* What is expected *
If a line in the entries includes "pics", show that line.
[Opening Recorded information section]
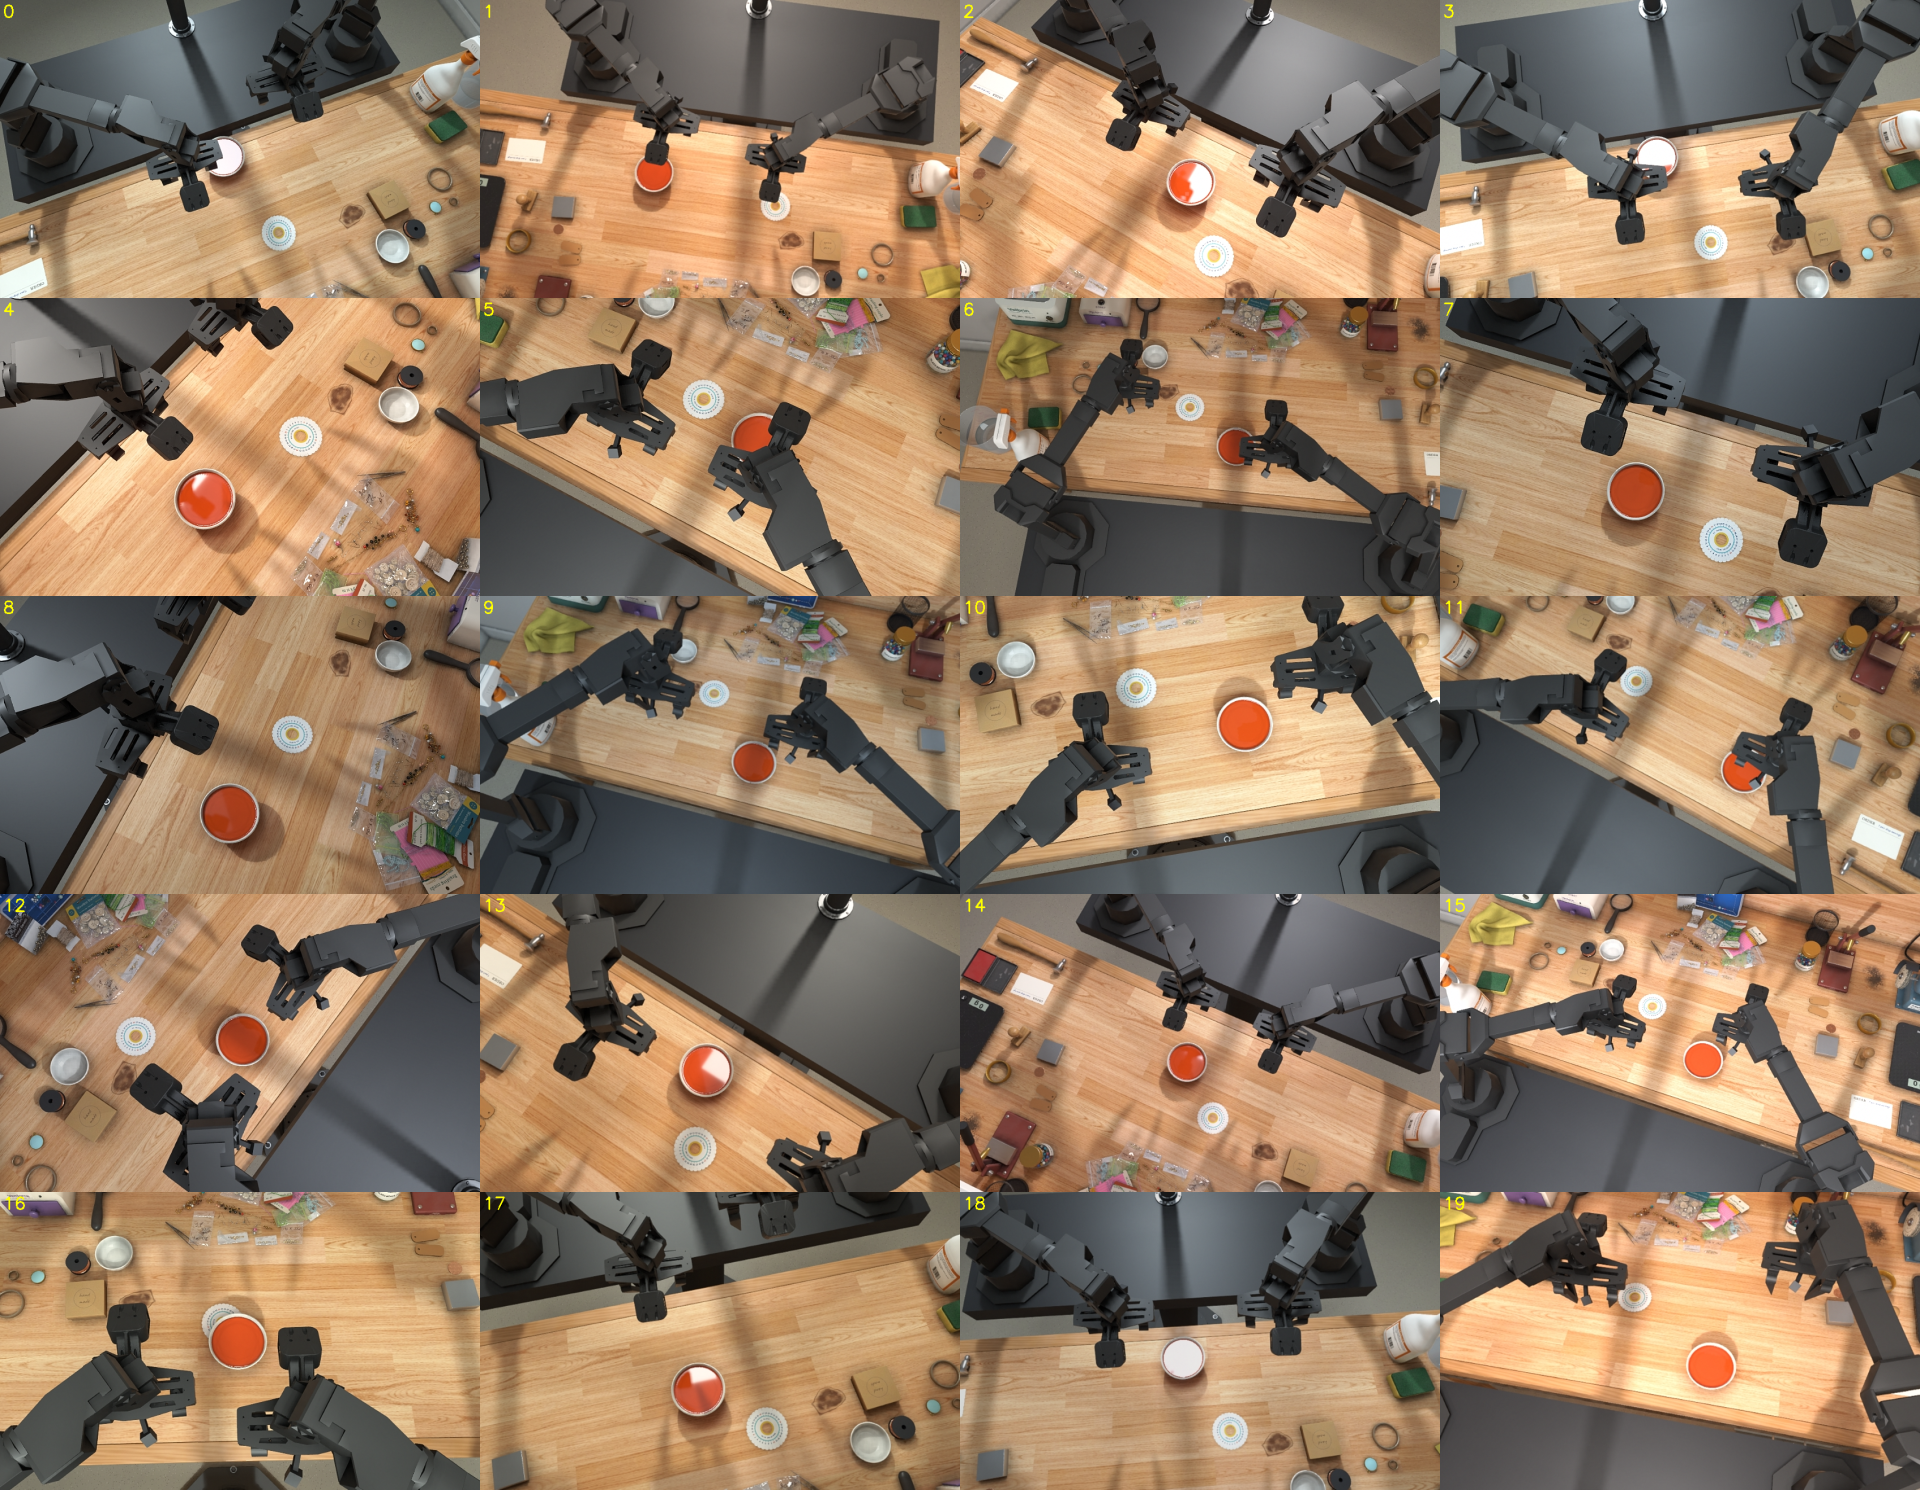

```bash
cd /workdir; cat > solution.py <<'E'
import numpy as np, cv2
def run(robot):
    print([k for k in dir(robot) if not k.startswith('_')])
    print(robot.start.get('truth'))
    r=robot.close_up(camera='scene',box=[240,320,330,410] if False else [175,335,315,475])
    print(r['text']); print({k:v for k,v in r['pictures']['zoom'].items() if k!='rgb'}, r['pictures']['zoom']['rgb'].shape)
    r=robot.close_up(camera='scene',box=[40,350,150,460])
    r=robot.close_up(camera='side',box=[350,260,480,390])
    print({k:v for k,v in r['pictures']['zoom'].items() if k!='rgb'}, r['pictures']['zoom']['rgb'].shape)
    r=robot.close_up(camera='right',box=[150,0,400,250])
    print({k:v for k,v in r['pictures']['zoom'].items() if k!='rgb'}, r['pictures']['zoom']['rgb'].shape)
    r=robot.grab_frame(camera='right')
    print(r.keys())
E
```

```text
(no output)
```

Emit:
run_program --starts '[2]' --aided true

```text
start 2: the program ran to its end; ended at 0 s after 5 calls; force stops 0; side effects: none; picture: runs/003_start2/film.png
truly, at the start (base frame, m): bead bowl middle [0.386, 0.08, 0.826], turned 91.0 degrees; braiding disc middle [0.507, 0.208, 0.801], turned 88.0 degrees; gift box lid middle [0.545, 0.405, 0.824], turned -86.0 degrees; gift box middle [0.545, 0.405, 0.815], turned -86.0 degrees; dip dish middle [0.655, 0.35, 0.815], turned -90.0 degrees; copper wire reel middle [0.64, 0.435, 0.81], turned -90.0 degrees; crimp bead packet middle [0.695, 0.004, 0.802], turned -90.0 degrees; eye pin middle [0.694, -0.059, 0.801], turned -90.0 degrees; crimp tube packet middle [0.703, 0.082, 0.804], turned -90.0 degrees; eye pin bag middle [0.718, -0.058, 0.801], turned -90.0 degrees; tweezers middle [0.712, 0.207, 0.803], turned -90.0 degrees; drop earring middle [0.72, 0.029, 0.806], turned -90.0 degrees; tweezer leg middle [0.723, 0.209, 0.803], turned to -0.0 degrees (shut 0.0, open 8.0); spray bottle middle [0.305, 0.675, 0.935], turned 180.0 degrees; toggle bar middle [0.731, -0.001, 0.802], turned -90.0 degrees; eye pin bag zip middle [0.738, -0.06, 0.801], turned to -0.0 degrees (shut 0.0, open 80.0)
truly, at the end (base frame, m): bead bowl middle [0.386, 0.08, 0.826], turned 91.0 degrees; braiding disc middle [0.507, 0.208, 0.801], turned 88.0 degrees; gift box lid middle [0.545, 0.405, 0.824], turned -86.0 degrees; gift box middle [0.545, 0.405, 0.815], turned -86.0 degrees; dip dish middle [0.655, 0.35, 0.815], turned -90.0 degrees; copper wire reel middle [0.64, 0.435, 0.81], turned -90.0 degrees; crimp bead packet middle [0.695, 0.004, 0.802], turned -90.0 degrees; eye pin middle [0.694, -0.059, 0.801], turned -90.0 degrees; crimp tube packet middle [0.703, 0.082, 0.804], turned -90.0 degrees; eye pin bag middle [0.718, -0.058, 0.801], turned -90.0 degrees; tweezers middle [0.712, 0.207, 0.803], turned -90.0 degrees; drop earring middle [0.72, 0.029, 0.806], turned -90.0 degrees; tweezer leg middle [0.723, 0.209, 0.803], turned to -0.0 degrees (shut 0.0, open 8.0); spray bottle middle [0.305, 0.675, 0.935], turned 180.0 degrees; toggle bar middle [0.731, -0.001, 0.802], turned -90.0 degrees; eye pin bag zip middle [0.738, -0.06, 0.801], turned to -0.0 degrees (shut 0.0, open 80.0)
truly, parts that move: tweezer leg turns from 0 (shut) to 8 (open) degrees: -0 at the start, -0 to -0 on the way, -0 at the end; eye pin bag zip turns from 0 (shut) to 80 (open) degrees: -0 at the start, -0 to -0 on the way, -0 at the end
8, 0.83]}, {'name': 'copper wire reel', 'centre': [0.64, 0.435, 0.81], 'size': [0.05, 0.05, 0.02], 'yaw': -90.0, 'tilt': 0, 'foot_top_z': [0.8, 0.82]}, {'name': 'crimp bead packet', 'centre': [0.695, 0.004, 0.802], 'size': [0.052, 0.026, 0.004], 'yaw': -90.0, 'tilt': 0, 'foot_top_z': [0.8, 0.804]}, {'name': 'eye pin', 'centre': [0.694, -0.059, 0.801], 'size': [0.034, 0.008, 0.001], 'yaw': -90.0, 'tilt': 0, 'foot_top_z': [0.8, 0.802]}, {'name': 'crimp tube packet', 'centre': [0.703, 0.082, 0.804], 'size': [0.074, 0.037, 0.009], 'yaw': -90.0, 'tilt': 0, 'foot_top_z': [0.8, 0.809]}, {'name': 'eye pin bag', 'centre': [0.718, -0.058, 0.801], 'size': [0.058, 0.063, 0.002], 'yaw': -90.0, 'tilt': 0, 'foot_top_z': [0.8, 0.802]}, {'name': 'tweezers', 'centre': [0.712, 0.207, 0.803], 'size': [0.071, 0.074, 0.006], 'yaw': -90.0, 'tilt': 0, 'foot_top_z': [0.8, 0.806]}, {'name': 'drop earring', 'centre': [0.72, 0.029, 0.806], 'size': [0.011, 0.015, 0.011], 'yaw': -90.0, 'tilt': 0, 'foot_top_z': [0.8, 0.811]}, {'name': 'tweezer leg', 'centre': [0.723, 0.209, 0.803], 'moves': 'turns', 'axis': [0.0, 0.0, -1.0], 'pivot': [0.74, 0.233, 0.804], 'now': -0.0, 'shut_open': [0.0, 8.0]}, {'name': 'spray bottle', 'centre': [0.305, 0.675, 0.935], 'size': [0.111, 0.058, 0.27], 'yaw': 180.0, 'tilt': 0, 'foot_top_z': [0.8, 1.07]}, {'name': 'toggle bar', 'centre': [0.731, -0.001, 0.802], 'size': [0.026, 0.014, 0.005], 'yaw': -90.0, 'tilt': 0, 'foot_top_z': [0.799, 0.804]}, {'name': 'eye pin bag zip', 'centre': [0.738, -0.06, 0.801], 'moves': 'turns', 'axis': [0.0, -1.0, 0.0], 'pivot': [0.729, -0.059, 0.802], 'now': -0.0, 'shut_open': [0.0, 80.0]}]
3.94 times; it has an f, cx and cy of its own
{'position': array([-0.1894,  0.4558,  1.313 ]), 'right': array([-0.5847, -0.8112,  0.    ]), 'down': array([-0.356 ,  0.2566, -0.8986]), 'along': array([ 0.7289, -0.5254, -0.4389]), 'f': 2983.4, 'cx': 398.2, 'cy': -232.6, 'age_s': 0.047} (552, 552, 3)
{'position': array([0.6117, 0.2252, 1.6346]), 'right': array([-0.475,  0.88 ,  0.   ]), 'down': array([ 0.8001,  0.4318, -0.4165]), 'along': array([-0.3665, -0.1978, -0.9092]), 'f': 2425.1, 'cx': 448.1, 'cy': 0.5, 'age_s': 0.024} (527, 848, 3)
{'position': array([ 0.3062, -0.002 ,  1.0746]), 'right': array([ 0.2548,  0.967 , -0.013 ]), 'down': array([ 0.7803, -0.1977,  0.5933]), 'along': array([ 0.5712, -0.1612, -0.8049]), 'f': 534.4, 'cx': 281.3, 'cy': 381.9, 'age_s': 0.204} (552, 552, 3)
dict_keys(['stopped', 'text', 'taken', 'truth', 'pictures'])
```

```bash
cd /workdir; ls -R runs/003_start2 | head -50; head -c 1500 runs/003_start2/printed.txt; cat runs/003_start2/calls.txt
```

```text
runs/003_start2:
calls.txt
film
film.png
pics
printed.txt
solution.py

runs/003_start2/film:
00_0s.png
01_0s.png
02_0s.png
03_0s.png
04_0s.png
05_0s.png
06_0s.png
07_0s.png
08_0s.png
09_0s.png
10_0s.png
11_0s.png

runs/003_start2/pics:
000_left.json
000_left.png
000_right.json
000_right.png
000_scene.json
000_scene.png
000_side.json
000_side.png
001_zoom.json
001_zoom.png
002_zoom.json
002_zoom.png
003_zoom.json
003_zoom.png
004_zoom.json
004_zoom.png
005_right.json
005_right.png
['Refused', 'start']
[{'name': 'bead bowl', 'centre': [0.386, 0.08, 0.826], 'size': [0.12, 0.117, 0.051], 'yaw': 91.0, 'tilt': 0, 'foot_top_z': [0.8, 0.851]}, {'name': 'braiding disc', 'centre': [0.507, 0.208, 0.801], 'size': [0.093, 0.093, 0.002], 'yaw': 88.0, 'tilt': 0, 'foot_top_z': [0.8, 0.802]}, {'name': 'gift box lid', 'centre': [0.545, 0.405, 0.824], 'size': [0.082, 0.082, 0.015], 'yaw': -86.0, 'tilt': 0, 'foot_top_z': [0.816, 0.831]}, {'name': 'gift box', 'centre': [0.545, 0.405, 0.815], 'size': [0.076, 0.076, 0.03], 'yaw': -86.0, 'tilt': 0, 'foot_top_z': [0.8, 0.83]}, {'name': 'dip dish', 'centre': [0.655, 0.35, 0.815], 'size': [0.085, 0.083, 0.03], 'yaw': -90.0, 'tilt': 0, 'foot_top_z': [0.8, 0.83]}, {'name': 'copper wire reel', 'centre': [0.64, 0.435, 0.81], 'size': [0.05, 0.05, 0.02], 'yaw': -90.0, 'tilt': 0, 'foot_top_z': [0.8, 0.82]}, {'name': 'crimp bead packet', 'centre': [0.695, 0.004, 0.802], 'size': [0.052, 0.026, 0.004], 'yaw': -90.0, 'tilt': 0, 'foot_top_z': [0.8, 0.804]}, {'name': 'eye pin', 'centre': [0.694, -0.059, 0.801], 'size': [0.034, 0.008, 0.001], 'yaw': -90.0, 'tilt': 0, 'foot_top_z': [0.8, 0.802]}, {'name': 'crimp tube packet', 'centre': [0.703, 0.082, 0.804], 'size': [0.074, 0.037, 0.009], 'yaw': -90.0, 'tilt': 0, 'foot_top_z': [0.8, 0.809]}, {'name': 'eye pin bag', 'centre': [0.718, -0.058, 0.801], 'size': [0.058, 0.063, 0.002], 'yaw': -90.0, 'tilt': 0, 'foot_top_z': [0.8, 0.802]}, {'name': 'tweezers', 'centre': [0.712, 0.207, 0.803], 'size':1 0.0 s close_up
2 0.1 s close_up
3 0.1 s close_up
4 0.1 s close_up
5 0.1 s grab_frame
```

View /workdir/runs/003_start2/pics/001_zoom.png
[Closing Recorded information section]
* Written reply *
pics
runs/003_start2/pics:
View /workdir/runs/003_start2/pics/001_zoom.png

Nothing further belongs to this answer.